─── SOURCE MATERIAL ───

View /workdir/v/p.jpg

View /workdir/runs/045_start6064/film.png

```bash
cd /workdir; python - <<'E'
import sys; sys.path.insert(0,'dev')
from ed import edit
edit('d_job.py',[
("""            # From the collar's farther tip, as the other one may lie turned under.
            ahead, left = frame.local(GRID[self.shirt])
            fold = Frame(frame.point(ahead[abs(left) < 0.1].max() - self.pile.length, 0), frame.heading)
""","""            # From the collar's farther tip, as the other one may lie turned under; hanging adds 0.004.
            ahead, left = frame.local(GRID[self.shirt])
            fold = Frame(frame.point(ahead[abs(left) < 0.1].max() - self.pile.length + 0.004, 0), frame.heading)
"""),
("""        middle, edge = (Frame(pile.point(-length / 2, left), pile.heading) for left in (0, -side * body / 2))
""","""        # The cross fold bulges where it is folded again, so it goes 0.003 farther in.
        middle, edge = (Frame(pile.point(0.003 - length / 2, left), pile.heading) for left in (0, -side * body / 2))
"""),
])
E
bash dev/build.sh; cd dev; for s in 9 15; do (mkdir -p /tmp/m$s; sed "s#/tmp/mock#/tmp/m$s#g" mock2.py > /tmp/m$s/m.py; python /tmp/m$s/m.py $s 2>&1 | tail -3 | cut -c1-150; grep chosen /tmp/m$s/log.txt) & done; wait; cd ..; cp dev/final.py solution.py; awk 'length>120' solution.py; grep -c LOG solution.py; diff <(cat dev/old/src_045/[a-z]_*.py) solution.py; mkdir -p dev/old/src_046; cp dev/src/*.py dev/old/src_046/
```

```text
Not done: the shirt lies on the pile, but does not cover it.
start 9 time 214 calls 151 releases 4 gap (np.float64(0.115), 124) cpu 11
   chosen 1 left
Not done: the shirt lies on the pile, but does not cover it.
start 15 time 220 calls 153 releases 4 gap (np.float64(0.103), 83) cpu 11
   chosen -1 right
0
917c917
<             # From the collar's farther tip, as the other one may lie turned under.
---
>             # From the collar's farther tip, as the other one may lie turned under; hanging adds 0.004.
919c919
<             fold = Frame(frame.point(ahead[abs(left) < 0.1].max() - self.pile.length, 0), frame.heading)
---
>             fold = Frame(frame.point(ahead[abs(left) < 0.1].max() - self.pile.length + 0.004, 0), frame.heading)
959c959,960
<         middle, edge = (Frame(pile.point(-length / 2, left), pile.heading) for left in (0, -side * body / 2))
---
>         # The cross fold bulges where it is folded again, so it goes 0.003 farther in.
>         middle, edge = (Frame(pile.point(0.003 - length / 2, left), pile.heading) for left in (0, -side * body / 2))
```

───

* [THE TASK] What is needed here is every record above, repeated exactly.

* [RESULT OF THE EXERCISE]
View /workdir/v/p.jpg

View /workdir/runs/045_start6064/film.png

```bash
cd /workdir; python - <<'E'
import sys; sys.path.insert(0,'dev')
from ed import edit
edit('d_job.py',[
("""            # From the collar's farther tip, as the other one may lie turned under.
            ahead, left = frame.local(GRID[self.shirt])
            fold = Frame(frame.point(ahead[abs(left) < 0.1].max() - self.pile.length, 0), frame.heading)
""","""            # From the collar's farther tip, as the other one may lie turned under; hanging adds 0.004.
            ahead, left = frame.local(GRID[self.shirt])
            fold = Frame(frame.point(ahead[abs(left) < 0.1].max() - self.pile.length + 0.004, 0), frame.heading)
"""),
("""        middle, edge = (Frame(pile.point(-length / 2, left), pile.heading) for left in (0, -side * body / 2))
""","""        # The cross fold bulges where it is folded again, so it goes 0.003 farther in.
        middle, edge = (Frame(pile.point(0.003 - length / 2, left), pile.heading) for left in (0, -side * body / 2))
"""),
])
E
bash dev/build.sh; cd dev; for s in 9 15; do (mkdir -p /tmp/m$s; sed "s#/tmp/mock#/tmp/m$s#g" mock2.py > /tmp/m$s/m.py; python /tmp/m$s/m.py $s 2>&1 | tail -3 | cut -c1-150; grep chosen /tmp/m$s/log.txt) & done; wait; cd ..; cp dev/final.py solution.py; awk 'length>120' solution.py; grep -c LOG solution.py; diff <(cat dev/old/src_045/[a-z]_*.py) solution.py; mkdir -p dev/old/src_046; cp dev/src/*.py dev/old/src_046/
```

```text
Not done: the shirt lies on the pile, but does not cover it.
start 9 time 214 calls 151 releases 4 gap (np.float64(0.115), 124) cpu 11
   chosen 1 left
Not done: the shirt lies on the pile, but does not cover it.
start 15 time 220 calls 153 releases 4 gap (np.float64(0.103), 83) cpu 11
   chosen -1 right
0
917c917
<             # From the collar's farther tip, as the other one may lie turned under.
---
>             # From the collar's farther tip, as the other one may lie turned under; hanging adds 0.004.
919c919
<             fold = Frame(frame.point(ahead[abs(left) < 0.1].max() - self.pile.length, 0), frame.heading)
---
>             fold = Frame(frame.point(ahead[abs(left) < 0.1].max() - self.pile.length + 0.004, 0), frame.heading)
959c959,960
<         middle, edge = (Frame(pile.point(-length / 2, left), pile.heading) for left in (0, -side * body / 2))
---
>         # The cross fold bulges where it is folded again, so it goes 0.003 farther in.
>         middle, edge = (Frame(pile.point(0.003 - length / 2, left), pile.heading) for left in (0, -side * body / 2))
```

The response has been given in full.